Peacetime control over passports is vested in the Secretary, under regulations prescribed by the President. 44 Stat. 887 (1926), 22 U.S.C.A. § 211a (1946). Regulations under this provision are found in Sections 51.1-52.9, 22 Code Fed. Regs. Parts 51 and 52 (1949 ed.). Under 22 U.S.C.A. §§ 223 and 224 (1946), 40 Stat. 559 (1918), the President is authorized to restrict departures from the United States in time of actual war or during the national emergency proclaimed May 27, 1941, by Proclamation No. 2487, 6 Fed.Reg. 2617, 50 U.S.C.A. Appendix note preceding Sec. 1. Though this emergency was terminated April 28, 1952, and though the war has ended, the powers referred to have been extended.
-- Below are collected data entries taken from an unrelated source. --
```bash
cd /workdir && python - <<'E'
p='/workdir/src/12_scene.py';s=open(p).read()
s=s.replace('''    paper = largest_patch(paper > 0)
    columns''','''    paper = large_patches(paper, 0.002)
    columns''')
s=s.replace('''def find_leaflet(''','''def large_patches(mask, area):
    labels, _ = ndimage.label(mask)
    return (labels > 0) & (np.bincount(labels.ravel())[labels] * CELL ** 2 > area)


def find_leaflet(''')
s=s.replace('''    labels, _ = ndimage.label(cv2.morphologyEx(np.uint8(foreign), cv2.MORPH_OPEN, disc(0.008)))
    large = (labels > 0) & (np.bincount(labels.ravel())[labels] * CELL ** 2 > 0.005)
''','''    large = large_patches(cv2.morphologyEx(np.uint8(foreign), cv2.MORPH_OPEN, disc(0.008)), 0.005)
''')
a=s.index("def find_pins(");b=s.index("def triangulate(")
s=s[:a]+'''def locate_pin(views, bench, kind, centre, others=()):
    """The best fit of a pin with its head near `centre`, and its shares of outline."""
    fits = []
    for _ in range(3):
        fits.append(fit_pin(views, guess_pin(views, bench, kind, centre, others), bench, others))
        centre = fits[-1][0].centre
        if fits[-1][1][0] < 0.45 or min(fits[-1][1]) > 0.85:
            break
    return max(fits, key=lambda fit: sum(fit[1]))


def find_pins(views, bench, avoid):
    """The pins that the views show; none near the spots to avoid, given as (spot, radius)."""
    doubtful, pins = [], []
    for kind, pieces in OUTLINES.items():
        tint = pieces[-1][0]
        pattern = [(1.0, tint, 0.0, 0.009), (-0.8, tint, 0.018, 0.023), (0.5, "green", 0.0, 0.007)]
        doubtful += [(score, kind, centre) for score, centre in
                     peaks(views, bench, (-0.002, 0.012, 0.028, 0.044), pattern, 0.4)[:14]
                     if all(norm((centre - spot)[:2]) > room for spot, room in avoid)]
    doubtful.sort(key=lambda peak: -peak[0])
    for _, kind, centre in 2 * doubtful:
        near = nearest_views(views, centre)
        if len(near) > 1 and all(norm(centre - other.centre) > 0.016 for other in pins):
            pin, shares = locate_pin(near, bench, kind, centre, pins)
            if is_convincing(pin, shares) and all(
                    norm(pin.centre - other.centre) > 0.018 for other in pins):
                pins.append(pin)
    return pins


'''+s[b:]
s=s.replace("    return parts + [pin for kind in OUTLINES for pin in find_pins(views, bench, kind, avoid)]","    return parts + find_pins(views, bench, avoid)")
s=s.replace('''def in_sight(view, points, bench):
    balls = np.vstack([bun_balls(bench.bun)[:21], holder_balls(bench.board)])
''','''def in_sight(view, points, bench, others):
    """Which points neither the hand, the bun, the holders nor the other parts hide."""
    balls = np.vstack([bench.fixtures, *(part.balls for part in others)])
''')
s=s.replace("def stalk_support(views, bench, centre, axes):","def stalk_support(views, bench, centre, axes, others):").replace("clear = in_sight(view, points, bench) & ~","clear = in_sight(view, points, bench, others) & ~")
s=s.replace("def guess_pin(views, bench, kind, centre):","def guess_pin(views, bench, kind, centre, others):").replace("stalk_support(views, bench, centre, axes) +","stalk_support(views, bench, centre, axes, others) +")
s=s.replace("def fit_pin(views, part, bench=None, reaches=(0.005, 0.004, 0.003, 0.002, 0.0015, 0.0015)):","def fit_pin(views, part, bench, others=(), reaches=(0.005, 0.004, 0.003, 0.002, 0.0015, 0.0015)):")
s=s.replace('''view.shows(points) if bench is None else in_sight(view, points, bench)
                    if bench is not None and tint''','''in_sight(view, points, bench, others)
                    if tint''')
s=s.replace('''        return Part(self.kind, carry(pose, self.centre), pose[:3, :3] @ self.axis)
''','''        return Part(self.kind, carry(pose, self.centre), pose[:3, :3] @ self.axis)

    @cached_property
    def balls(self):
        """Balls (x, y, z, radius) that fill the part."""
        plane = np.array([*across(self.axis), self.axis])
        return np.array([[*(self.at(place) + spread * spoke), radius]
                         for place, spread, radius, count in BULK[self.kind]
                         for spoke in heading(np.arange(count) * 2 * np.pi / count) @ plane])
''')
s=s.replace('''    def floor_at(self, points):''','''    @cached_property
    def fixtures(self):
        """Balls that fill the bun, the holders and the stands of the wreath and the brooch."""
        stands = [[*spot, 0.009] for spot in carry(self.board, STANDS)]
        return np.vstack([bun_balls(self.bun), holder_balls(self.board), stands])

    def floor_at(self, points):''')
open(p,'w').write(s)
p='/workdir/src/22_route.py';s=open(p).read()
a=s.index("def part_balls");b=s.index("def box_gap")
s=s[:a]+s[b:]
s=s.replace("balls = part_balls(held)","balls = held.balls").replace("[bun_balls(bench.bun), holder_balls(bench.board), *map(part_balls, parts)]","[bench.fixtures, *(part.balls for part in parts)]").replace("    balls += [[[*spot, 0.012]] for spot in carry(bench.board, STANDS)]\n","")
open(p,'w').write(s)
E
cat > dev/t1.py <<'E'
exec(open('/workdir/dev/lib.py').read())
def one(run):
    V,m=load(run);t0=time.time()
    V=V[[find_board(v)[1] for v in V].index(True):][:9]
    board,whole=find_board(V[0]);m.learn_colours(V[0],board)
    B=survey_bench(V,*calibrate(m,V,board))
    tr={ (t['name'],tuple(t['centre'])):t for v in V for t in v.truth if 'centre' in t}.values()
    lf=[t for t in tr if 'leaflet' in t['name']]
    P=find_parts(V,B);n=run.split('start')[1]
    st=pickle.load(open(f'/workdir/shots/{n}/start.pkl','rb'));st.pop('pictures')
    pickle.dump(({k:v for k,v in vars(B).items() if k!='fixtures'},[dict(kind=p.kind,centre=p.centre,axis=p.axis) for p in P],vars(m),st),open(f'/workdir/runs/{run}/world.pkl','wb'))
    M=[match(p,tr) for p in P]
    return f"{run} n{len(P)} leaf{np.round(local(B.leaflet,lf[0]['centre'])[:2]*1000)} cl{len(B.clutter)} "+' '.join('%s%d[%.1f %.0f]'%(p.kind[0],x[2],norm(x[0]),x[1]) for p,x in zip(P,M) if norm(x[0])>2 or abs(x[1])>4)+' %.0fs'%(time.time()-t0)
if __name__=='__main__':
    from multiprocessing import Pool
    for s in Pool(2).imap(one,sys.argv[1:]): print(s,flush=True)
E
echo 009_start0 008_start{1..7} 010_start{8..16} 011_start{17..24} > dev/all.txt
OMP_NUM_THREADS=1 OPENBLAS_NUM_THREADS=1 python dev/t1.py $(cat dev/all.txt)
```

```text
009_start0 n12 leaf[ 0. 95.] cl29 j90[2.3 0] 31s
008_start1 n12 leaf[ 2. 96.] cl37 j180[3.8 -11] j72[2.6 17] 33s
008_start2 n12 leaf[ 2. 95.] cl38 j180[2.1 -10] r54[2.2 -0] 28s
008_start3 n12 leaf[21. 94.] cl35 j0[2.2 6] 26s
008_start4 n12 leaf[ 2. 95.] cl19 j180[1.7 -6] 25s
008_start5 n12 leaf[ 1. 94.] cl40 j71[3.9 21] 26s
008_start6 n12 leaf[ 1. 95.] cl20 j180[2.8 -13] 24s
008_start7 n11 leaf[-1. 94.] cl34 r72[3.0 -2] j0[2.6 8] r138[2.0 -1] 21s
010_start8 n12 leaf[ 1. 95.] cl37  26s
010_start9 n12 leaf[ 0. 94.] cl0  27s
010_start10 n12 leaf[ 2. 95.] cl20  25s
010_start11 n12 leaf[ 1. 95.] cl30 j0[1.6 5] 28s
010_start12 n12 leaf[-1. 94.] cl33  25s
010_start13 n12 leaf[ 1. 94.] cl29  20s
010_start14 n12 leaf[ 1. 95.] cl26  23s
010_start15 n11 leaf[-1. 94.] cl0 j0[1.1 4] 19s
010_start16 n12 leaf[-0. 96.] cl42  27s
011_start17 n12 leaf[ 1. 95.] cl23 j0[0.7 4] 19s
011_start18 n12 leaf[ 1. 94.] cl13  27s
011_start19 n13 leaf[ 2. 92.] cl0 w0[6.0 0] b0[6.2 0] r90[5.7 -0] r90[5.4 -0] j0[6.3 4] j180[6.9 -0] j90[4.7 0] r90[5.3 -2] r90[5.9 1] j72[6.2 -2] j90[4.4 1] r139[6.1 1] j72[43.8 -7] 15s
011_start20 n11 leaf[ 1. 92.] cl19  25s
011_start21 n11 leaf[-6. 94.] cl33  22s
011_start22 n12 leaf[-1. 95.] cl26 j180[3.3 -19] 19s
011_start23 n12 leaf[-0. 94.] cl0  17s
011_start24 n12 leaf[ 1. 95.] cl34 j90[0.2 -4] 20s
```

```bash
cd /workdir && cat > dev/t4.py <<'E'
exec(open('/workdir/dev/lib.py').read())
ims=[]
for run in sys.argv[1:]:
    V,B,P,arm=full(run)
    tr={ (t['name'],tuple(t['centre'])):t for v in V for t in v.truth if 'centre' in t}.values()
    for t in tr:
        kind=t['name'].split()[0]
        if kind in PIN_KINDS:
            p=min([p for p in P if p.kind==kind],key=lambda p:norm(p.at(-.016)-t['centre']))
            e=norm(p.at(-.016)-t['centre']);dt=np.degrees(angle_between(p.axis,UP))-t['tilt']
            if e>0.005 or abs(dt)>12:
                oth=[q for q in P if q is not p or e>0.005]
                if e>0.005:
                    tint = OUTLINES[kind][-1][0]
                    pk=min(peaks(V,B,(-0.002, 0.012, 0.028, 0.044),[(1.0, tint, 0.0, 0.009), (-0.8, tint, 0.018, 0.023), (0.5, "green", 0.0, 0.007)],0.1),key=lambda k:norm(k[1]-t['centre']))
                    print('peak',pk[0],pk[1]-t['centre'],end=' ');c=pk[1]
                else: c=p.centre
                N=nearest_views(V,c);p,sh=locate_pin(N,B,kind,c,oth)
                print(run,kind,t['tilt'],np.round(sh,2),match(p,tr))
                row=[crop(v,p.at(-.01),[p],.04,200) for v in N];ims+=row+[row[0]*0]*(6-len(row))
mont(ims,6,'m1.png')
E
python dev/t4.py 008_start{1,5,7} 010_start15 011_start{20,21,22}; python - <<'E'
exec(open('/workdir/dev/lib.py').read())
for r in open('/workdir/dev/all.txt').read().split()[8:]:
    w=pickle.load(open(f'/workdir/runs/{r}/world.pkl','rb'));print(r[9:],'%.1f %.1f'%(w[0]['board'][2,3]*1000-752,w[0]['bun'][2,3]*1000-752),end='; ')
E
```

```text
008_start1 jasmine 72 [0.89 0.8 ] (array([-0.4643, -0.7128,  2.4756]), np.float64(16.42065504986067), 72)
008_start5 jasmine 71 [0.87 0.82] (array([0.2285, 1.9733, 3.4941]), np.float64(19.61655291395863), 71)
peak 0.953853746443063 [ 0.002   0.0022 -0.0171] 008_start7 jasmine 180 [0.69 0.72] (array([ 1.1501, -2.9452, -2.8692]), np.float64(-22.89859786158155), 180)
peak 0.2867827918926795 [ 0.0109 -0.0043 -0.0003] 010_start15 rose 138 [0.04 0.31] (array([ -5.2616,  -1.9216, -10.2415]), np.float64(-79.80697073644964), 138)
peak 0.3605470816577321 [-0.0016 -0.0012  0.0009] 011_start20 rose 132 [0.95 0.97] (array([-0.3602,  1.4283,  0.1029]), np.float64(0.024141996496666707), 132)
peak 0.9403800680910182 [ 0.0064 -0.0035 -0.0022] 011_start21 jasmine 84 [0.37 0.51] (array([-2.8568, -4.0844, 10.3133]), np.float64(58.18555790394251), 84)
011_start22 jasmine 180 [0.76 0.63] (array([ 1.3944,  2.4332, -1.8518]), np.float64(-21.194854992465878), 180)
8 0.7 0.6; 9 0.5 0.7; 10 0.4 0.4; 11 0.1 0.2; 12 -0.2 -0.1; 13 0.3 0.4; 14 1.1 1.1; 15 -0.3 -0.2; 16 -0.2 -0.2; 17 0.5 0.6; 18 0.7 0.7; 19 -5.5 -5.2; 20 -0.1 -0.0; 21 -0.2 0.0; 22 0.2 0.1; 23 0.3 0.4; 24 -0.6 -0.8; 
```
The current extension appears in Public Law 450, approved July 3, 1952, 66 Stat. 330, and also in Public Law 414, Immigration and Nationality Act, Sec. 215, enacted into law over Presidential veto, June 27, 1952, 66 Stat. 190. Under these powers the Secretary has promulgated regulations which include Section 53.5, 22 Code Fed. Regs. Part 53 (1949 ed.), referred to in the complaint

Section 53.5 permits (a) the Secretary to prevent departure or entry of a citizen if he does not bear a passport or other specified document notwithstanding he may be destined for or arriving from a place outside the territory of the United States for which a valid passport is not required in the regulations; further, (b) the Secretary is permitted to prevent temporarily departure or entry of a citizen who bears a valid passport or other specified document or is destined for or arriving from a place outside United States territory for which a valid passport is not required under the regulations of said Part. Provision (b) is not involved by the complaint and in any event appears inapplicable. Provision (a) refers to a situation where a person does not have a passport even when usually one would not be required. Thus again it appears that the prevention of appellant's departure, alleged to have been taken pursuant to Section 53.5, is due to absence of a passport even though we were to assume he might desire to go where a passport is ordinarily unnecessary, under Sec. 53.2, 22 Code Fed. Regs. Part 53 (1949 ed.).